Своеобразная инерция барокко в годы господства классицизма ощущается даже в теории. Точнее не строго в теории искусства, а в издании, рассчитанном на приобщающихся к искусству, в своеобразном пособии для них. Речь идет о книге A.M. Иванова [107] . По словам Н.Н. Коваленской, «Понятие…» – это глава из книги Роже де Пиля «Краткие жизнеописания художников» (1699), а «Примечание…» – глава из книги того же автора «Начальный курс живописи» (1708) [108] . Труды Роже де Пиля отразили вкусы эпохи бароккизирующего классицизма и барокко, причем не в пору их наивысшего расцвета, а на излете, на границе с регентством и рококо. Отсюда ориентация читателя и на «большой вкус» («maniera grande»), характерный для великих стилей XVII века, и, одновременно, на живость изображения и «легкость» кисти. Отсюда же в требованиях, предъявляемых к портрету, в одних случаях подчеркивается необходимость торжественной патетики, в других – изящества (не без оттенка игривости). В переводе A.M. Иванова это звучит так: «Должно, чтоб… портреты казались как бы говорящими о себе самих и как бы извещающими: смотри на меня, я есмь оный непобедимый царь, окруженный величеством…» или «…я та веселонравная, которая любит только смехи и забавы…» Н.Н. Коваленская отмечает также известную двойственность позиции Роже де Пиля: признавая значение рисунка и отдавая должное Рафаэлю, он с гораздо большим жаром и более подробно говорит о колорите, ссылаясь на Тициана, Рубенса, Ван-Дейка и Рембрандта [109] . Тем самым французский автор, а значит и выбравший его для издания русский переводчик, предстают в большей мере «рубенсистами», нежели «пуссенистами». Вспомним, что А.П. Лосенко отличался подобной же приверженностью.

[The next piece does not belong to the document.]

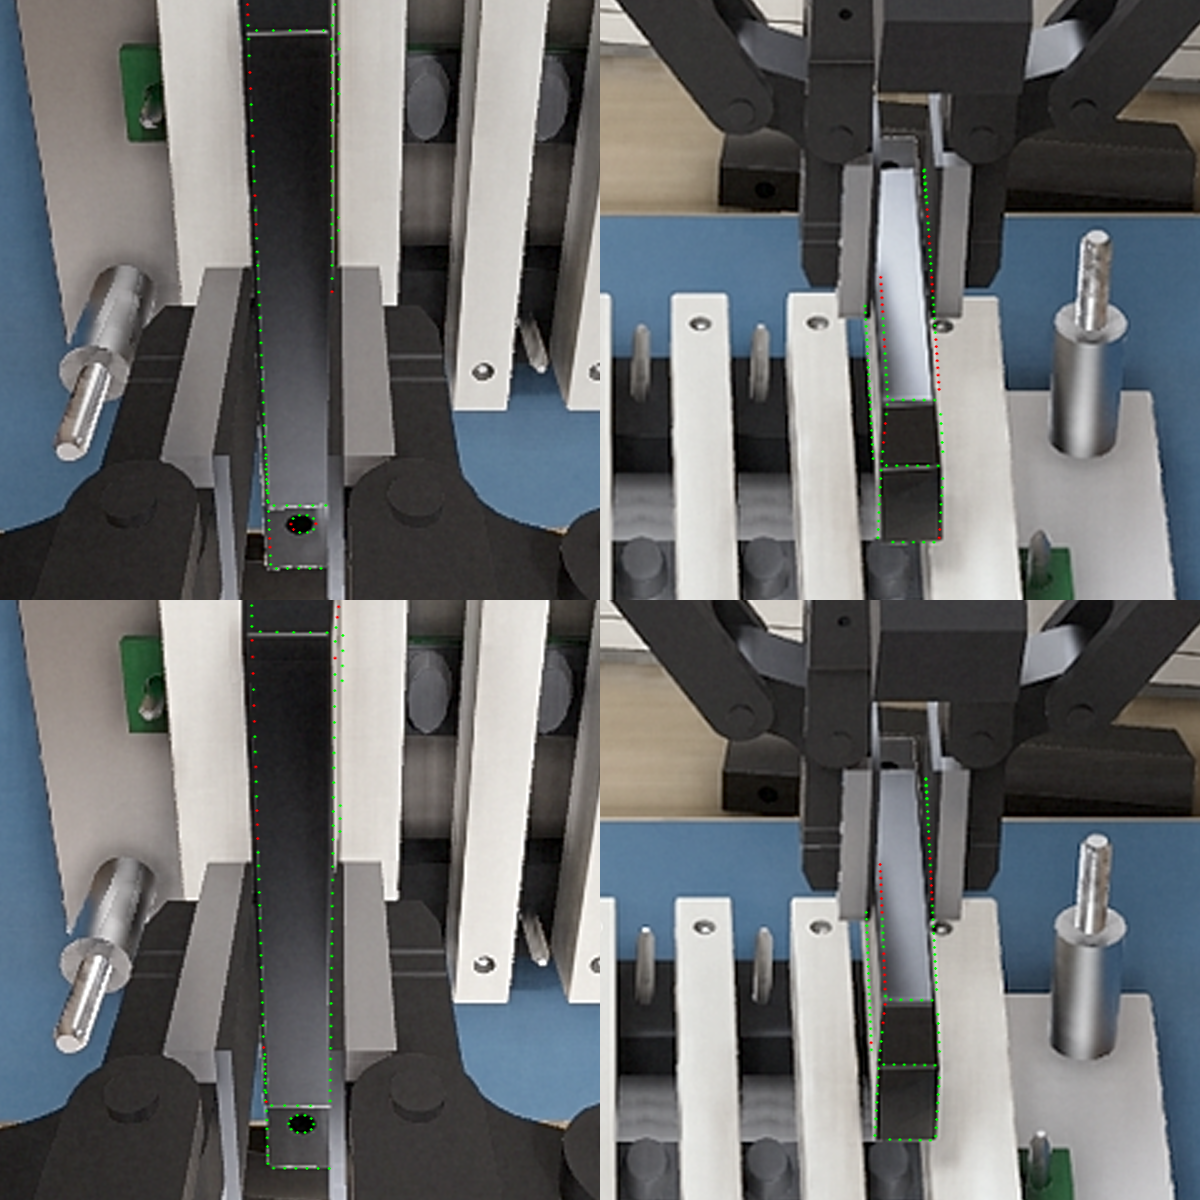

A.M. Иванов был не только издателем и переводчиком – он работал и как скульптор и в этом амплуа выступал как убежденный классицист. Однако в этом случае черты раннего этапа классицизма XVIII века очевидны в его рельефе «Крещение княгини Ольги в Константинополе под именем Елены». Исполненный как выпускная работа в Академии художеств в 1769 году в гипсе, он в 1774-1775 годах был переработан автором и переведен им в мрамор. Получается, что, начав как скульптор-классицист, A.M. Иванов спустя 15-20 лет в своих воззрениях на живопись явно склоняется на сторону Роже де Пиля, представителя бароккизирующего классицизма и барокко XVII века. Как бы ни объяснять эту странную эволюцию (то ли собственной стилевой переориентацией мастера, то ли его разным подходом к скульптуре и живописи), ясно одно – в годы господства классицизма у него сохраняется живой интерес к барокко. В свою очередь, активное бытие барочной тенденции несомненно воздействует на художественную мысль и художественную практику эпохи классицизма.

Последние годы XVIII столетия и первое десятилетие XIX века приносят с собою немало необычного и в жизни, и в искусстве России. Это касается и барокко. Их специфика берет начало в коротком павловском времени и сохраняется вплоть до Отечественной войны 1812 года. На пути к рубежу столетий XVIII век словно оглядывается на пройденный путь, заново оценивает этапы стилевого развития. Подобная тенденция стимулируется и отказом Павла I от многого в Екатерининской эпохе и его особым вниманием к Петру I, заметим, что не к «плотнику», а к императору. Вряд ли стоит напоминать о сопоставлениях, столь важных для Павла I, – они общеизвестны. Назовем лишь два: «прадед» и «правнук», «Петр и Павел», причем сочетание этих имен резонирует не только в их апостольском значении, но и в качестве вех новой российской государственности, запечатленных в наименовании главного собора столицы, ставшего усыпальницей монархов.